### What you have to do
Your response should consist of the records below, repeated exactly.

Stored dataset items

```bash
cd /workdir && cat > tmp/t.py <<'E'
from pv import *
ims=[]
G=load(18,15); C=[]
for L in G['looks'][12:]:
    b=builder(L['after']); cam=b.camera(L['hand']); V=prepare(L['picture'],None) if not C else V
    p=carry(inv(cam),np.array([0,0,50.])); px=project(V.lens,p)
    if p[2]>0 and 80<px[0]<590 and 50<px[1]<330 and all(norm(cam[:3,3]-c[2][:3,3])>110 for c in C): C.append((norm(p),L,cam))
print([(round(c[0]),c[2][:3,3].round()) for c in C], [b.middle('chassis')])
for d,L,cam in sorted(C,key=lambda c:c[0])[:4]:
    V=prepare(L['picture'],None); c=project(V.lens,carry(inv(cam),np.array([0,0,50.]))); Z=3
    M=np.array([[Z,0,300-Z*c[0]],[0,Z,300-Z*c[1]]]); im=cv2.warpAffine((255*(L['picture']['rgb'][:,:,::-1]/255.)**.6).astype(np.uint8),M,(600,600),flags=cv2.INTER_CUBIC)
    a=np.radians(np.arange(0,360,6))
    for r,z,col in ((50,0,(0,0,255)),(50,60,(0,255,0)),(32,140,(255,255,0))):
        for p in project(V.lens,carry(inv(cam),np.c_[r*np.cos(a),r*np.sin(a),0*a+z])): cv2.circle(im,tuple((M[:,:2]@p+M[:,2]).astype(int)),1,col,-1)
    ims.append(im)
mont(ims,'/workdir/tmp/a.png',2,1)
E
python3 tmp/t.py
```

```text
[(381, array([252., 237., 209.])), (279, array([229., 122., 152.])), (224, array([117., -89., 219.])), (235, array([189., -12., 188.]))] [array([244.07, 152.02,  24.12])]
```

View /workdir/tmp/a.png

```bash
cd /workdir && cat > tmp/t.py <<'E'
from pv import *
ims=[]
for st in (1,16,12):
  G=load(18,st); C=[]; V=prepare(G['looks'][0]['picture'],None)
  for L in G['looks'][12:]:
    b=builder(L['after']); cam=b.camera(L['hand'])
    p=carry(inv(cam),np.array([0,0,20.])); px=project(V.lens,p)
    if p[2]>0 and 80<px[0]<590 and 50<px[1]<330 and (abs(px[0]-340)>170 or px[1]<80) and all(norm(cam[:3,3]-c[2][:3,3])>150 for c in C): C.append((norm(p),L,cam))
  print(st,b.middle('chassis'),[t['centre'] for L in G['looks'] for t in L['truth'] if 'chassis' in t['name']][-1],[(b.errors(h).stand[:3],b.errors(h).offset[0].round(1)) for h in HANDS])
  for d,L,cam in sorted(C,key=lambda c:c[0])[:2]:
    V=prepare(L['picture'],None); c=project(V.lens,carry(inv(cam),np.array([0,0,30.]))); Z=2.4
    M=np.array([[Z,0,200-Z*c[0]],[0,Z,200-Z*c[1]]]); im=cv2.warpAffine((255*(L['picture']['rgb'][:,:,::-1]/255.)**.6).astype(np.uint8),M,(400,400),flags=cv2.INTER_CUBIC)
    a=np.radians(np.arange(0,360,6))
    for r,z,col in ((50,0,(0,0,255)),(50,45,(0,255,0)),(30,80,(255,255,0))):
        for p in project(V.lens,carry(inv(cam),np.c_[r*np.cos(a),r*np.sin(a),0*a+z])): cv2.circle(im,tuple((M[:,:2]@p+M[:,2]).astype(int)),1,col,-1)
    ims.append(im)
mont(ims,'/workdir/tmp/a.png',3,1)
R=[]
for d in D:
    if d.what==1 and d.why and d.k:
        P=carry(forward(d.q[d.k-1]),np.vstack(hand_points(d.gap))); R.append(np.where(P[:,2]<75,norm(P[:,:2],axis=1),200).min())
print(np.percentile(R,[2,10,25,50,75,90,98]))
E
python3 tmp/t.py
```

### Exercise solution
```bash
cd /workdir && cat > tmp/t.py <<'E'
from pv import *
ims=[]
G=load(18,15); C=[]
for L in G['looks'][12:]:
    b=builder(L['after']); cam=b.camera(L['hand']); V=prepare(L['picture'],None) if not C else V
    p=carry(inv(cam),np.array([0,0,50.])); px=project(V.lens,p)
    if p[2]>0 and 80<px[0]<590 and 50<px[1]<330 and all(norm(cam[:3,3]-c[2][:3,3])>110 for c in C): C.append((norm(p),L,cam))
print([(round(c[0]),c[2][:3,3].round()) for c in C], [b.middle('chassis')])
for d,L,cam in sorted(C,key=lambda c:c[0])[:4]:
    V=prepare(L['picture'],None); c=project(V.lens,carry(inv(cam),np.array([0,0,50.]))); Z=3
    M=np.array([[Z,0,300-Z*c[0]],[0,Z,300-Z*c[1]]]); im=cv2.warpAffine((255*(L['picture']['rgb'][:,:,::-1]/255.)**.6).astype(np.uint8),M,(600,600),flags=cv2.INTER_CUBIC)
    a=np.radians(np.arange(0,360,6))
    for r,z,col in ((50,0,(0,0,255)),(50,60,(0,255,0)),(32,140,(255,255,0))):
        for p in project(V.lens,carry(inv(cam),np.c_[r*np.cos(a),r*np.sin(a),0*a+z])): cv2.circle(im,tuple((M[:,:2]@p+M[:,2]).astype(int)),1,col,-1)
    ims.append(im)
mont(ims,'/workdir/tmp/a.png',2,1)
E
python3 tmp/t.py
```

```text
[(381, array([252., 237., 209.])), (279, array([229., 122., 152.])), (224, array([117., -89., 219.])), (235, array([189., -12., 188.]))] [array([244.07, 152.02,  24.12])]
```

View /workdir/tmp/a.png

```bash
cd /workdir && cat > tmp/t.py <<'E'
from pv import *
ims=[]
for st in (1,16,12):
  G=load(18,st); C=[]; V=prepare(G['looks'][0]['picture'],None)
  for L in G['looks'][12:]:
    b=builder(L['after']); cam=b.camera(L['hand'])
    p=carry(inv(cam),np.array([0,0,20.])); px=project(V.lens,p)
    if p[2]>0 and 80<px[0]<590 and 50<px[1]<330 and (abs(px[0]-340)>170 or px[1]<80) and all(norm(cam[:3,3]-c[2][:3,3])>150 for c in C): C.append((norm(p),L,cam))
  print(st,b.middle('chassis'),[t['centre'] for L in G['looks'] for t in L['truth'] if 'chassis' in t['name']][-1],[(b.errors(h).stand[:3],b.errors(h).offset[0].round(1)) for h in HANDS])
  for d,L,cam in sorted(C,key=lambda c:c[0])[:2]:
    V=prepare(L['picture'],None); c=project(V.lens,carry(inv(cam),np.array([0,0,30.]))); Z=2.4
    M=np.array([[Z,0,200-Z*c[0]],[0,Z,200-Z*c[1]]]); im=cv2.warpAffine((255*(L['picture']['rgb'][:,:,::-1]/255.)**.6).astype(np.uint8),M,(400,400),flags=cv2.INTER_CUBIC)
    a=np.radians(np.arange(0,360,6))
    for r,z,col in ((50,0,(0,0,255)),(50,45,(0,255,0)),(30,80,(255,255,0))):
        for p in project(V.lens,carry(inv(cam),np.c_[r*np.cos(a),r*np.sin(a),0*a+z])): cv2.circle(im,tuple((M[:,:2]@p+M[:,2]).astype(int)),1,col,-1)
    ims.append(im)
mont(ims,'/workdir/tmp/a.png',3,1)
R=[]
for d in D:
    if d.what==1 and d.why and d.k:
        P=carry(forward(d.q[d.k-1]),np.vstack(hand_points(d.gap))); R.append(np.where(P[:,2]<75,norm(P[:,:2],axis=1),200).min())
print(np.percentile(R,[2,10,25,50,75,90,98]))
E
python3 tmp/t.py
```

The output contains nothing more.